Harry Potter's Rupert Grint and Sons of Anarchy's Ron Perlman team up for "Moonwalkers," a comedy set in London in 1969. Time Warner Cable News film critic Neil Rosen filed the following review.

A crazy conspiracy theory that has been kicking around for years is that the Apollo astronauts never landed on the moon, and that the whole moonwalk was faked in a movie studio and was directed by master filmmaker Stanley Kubrick.

That's the springboard that the makers of this zany comedy use for their premise. Perlman plays a CIA operative, suffering from Vietnam flashbacks, who goes to London to meet with Kubrick. Grint plays a second rate band manager who's in debt to dangerous loan sharks. Desperate for money, he pretends he's Kubrick's agent just so he can get the big payday. Grint also enlists his stoner actor friend to go along with the scheme.

Grint, in his best role since Harry Potter's Ron Weasley, is quite good here. Perlman, who plays it mainly straight, is also quite funny. Also very entertaining is Robert Sheehan as the always-high Kubrick impersonator, while Tom Audenaert, as the whacked out director they get to shoot this thing, is a riot.
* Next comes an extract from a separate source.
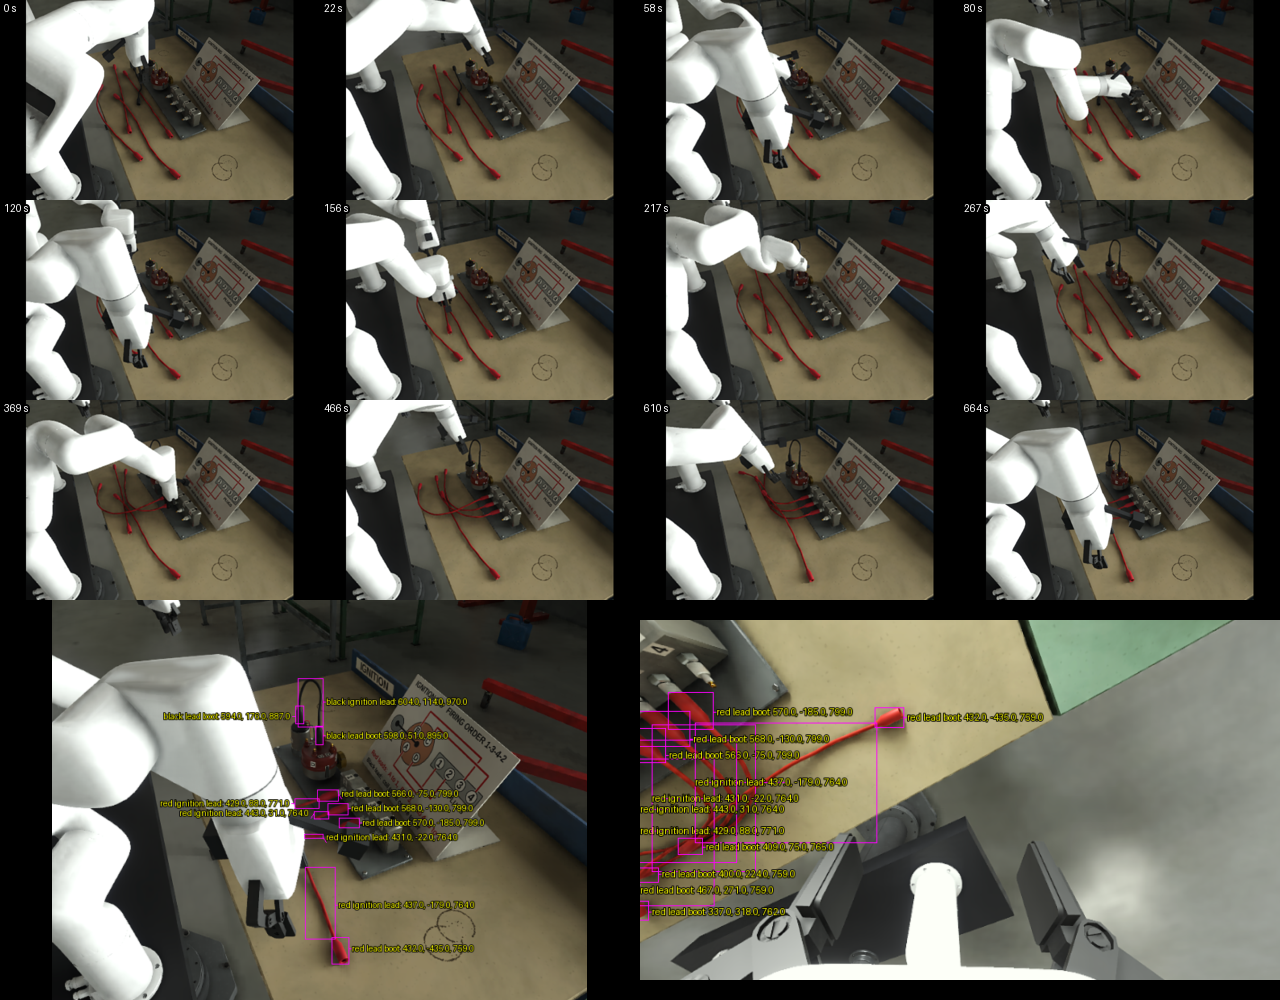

His avant garde movie - where fat people are bouncing on a trampoline - that he thinks is high art and took him three years to make is very humorous.

The whole thing has a retro swinging 60s vibe that I enjoyed. The actors all commit to both the lunacy on screen and its premise, and the result is a good natured and entertaining film. If you take this movie for what it is and just go along for the ride, you will find there are many laughs here.